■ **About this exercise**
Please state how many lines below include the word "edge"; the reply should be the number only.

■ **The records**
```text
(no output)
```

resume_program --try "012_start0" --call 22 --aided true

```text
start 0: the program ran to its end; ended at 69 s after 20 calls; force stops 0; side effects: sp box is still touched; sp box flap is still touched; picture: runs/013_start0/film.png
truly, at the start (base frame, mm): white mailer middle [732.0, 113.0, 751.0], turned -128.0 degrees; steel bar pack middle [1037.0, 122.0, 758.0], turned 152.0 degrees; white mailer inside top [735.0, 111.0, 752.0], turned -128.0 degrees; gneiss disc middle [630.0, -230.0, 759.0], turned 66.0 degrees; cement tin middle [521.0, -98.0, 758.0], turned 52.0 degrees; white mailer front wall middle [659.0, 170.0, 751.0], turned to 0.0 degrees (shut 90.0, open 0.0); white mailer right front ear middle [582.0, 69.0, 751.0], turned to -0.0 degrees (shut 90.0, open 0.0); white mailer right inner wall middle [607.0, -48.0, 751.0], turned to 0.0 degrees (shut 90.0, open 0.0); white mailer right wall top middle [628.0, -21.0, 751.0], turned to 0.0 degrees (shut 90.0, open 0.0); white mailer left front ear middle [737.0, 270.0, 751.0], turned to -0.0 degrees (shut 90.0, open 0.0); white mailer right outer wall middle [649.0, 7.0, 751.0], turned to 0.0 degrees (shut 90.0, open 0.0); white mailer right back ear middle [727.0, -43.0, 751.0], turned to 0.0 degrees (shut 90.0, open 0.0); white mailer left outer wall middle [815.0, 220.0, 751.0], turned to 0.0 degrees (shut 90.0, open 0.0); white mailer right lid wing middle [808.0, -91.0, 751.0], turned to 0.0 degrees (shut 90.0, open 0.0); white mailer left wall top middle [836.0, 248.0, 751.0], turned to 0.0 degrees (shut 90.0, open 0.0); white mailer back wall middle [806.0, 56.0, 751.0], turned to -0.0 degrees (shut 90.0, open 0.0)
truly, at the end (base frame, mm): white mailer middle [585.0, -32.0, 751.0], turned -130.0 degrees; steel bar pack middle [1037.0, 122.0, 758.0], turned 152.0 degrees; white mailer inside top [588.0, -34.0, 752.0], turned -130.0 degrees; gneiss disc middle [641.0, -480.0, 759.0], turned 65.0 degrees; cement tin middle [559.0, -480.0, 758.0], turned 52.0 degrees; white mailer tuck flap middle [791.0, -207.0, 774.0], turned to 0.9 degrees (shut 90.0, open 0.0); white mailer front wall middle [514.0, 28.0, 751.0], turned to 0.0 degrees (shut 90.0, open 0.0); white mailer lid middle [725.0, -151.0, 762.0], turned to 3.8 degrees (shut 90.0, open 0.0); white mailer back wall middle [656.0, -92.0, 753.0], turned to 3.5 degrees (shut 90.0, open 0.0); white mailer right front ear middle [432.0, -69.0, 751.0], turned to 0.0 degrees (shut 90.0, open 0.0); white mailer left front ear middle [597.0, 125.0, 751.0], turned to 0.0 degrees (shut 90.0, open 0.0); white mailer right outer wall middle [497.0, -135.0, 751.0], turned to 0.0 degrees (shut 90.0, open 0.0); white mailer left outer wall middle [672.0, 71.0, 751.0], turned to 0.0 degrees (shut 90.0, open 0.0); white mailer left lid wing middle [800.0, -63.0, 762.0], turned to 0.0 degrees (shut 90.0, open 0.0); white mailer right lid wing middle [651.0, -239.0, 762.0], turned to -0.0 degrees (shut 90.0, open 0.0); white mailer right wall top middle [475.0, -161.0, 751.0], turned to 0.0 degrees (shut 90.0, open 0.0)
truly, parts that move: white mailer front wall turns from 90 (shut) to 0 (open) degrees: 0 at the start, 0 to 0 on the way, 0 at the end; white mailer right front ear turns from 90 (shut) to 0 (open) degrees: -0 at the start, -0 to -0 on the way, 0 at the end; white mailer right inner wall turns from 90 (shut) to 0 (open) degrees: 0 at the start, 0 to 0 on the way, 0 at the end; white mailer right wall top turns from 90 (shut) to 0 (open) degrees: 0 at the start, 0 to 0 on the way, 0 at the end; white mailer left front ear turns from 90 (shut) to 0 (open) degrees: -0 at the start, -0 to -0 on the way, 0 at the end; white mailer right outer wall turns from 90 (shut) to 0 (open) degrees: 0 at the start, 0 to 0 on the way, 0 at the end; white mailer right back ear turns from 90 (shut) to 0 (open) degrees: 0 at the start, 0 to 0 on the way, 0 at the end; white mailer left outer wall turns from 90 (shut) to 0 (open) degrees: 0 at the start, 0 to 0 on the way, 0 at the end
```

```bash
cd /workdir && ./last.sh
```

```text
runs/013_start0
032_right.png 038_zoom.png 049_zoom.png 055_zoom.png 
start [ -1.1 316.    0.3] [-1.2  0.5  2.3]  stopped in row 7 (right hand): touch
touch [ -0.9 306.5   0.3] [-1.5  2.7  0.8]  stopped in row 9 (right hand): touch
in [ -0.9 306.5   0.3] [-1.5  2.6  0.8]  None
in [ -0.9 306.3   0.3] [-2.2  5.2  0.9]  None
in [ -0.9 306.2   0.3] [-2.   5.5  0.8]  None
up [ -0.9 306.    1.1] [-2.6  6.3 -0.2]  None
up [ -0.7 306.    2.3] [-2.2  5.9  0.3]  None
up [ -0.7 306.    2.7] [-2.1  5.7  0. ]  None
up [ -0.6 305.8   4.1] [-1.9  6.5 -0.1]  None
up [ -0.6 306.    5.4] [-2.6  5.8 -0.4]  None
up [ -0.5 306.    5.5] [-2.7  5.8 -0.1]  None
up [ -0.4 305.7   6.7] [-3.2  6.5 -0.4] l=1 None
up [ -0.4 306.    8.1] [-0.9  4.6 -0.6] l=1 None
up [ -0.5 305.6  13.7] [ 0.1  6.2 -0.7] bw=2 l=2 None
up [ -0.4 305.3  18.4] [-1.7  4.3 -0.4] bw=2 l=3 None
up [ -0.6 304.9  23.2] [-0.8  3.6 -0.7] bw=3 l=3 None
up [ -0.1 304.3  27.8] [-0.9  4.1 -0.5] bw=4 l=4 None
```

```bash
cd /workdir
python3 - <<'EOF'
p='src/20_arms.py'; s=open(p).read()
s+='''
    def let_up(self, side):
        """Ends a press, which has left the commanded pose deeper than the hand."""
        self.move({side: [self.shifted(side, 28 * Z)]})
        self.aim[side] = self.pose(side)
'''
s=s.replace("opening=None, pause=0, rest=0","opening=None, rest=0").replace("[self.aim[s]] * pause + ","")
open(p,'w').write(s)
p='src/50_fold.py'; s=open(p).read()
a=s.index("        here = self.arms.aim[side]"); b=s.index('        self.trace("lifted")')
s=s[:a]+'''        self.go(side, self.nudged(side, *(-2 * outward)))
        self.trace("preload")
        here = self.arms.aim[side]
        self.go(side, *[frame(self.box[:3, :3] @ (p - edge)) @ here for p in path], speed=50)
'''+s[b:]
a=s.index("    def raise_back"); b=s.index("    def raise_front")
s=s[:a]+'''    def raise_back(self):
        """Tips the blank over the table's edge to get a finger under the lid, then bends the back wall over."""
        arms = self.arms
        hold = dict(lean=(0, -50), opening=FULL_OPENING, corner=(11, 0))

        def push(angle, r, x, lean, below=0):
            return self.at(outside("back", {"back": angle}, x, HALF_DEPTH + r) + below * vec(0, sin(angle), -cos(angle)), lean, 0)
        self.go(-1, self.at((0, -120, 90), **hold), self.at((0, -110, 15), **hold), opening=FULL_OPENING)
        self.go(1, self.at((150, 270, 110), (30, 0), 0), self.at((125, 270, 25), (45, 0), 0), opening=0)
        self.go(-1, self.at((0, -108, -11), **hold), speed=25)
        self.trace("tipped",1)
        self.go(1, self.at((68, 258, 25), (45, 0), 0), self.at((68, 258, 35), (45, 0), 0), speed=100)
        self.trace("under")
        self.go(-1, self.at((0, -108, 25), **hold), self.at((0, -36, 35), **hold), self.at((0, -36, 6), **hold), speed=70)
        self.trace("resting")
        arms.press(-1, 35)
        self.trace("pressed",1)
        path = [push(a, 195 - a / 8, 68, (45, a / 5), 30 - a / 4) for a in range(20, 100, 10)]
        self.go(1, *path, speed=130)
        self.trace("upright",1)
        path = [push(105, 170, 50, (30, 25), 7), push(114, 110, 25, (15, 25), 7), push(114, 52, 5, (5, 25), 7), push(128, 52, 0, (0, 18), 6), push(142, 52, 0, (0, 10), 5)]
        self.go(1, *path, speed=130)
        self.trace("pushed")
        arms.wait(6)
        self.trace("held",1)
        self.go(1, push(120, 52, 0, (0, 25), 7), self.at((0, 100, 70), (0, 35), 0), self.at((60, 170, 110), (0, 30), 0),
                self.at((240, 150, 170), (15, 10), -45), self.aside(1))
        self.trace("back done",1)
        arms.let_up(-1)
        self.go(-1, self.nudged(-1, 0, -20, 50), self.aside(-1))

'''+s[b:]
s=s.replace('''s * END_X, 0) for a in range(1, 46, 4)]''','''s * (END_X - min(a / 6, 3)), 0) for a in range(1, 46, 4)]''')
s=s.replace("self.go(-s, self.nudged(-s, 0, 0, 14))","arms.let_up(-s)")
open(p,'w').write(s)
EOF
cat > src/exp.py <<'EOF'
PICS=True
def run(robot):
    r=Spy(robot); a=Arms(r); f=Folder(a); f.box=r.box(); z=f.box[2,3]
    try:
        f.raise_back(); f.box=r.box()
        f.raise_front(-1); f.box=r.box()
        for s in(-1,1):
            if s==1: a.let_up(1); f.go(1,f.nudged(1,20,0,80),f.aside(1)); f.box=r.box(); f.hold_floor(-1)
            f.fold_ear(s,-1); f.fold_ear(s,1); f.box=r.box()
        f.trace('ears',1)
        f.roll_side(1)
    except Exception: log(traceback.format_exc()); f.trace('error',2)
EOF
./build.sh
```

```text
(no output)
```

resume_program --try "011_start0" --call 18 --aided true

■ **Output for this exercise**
2